Press Release No. 14/322
July 1, 2014

On June 27, 2014, the Executive Board of the International Monetary Fund (IMF) concluded the Article IV consultation with the Russian Federation.

The growth slowdown that began in 2011, reflecting structural constraints, continued in 2013 despite accommodative policies. Real GDP growth slowed to 1.3 percent due to a contraction in investment while consumption remained robust owing to strong real wage growth and an unsecured consumer credit boom. The general government balance moved from a modest surplus in 2012 to a deficit of slightly more than 1 percent of GDP in 2013. The Central Bank of the Russian Federation (CBR) kept its policy rates constant until March 2014 despite above-target inflation.
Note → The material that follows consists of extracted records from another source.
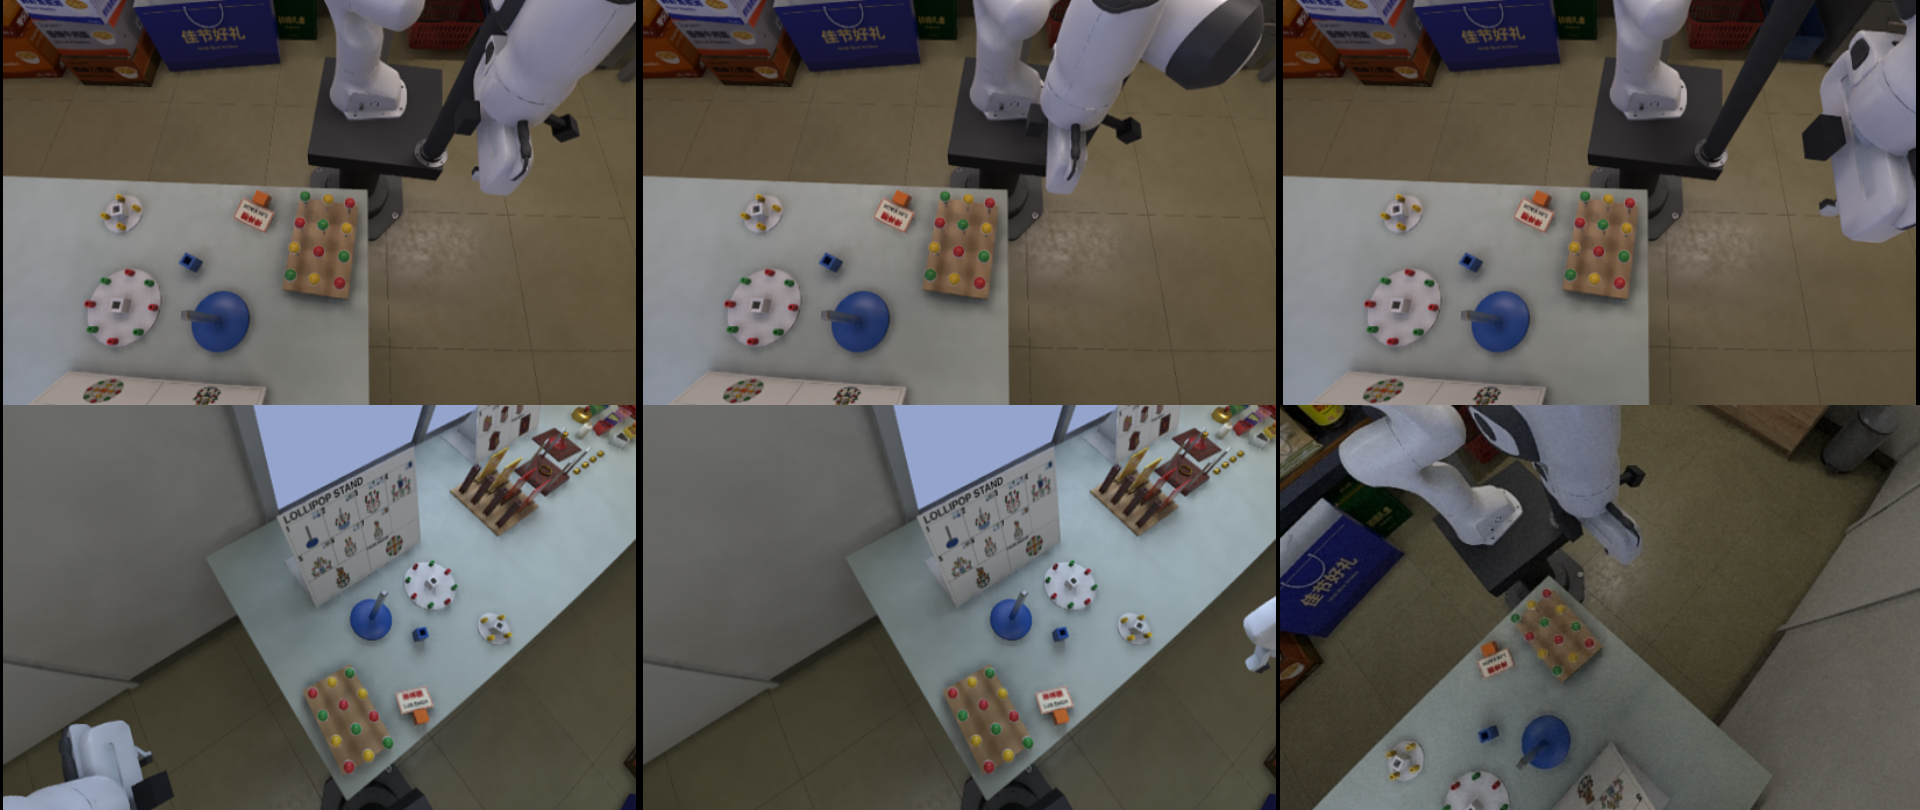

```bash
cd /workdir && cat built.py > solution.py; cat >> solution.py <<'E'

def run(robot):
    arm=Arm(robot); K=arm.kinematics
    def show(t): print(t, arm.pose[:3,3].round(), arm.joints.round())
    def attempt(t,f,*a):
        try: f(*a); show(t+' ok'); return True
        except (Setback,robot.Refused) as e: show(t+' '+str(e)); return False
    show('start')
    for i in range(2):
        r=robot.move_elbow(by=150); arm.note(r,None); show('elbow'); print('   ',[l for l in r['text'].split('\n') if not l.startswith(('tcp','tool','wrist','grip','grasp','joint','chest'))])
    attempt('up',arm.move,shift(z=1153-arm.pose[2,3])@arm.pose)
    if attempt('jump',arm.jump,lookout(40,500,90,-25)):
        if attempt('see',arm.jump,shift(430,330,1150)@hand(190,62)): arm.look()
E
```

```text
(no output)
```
More recently, geopolitical tensions have brought the Russian economy to a standstill. Staff projects real GDP growth at 0.2 percent in 2014 with considerable downside risks. Concerns about sanctions so far, as well as the threat of additional sanctions in the future, following Russia's actions in Crimea, have increased the uncertainty of doing business in Russia and are having a chilling effect on investment. Capital outflows could reach US$100 billion in 2014. Consumption will remain the main growth driver in 2014 while net exports are also expected to support growth as imports weaken. A slight recovery in growth to 1 percent is projected in 2015, on the back of stronger exports and stabilization of investment. Despite the economic slowdown, inflation is expected to remain well above the CBR’s target due to the recent exchange rate depreciation.

Fiscal policy is being tightened. However, the non-oil deficit will remain high, highlighting Russia’s reliance on revenues from exhaustible resources. The Reserve Fund balance has increased but remains well short of the government’s 7 percent of GDP target.

The CBR raised policy rates by 1½ percentage points in early March and a further ½ percentage point in April and reduced exchange rate flexibility in response to the onset of geopolitical tensions. The CBR also increased to US$1.5 billion the cumulative interventions required to move the exchange rate corridor, lowering the flexibility of its FX rule. The discretionary policies followed by the authorities helped contain the heightened currency and liquidity stress. By the end of May, as the exchange rate traded firmly in the non-intervention zone, the CBR took steps to allow more exchange rate flexibility.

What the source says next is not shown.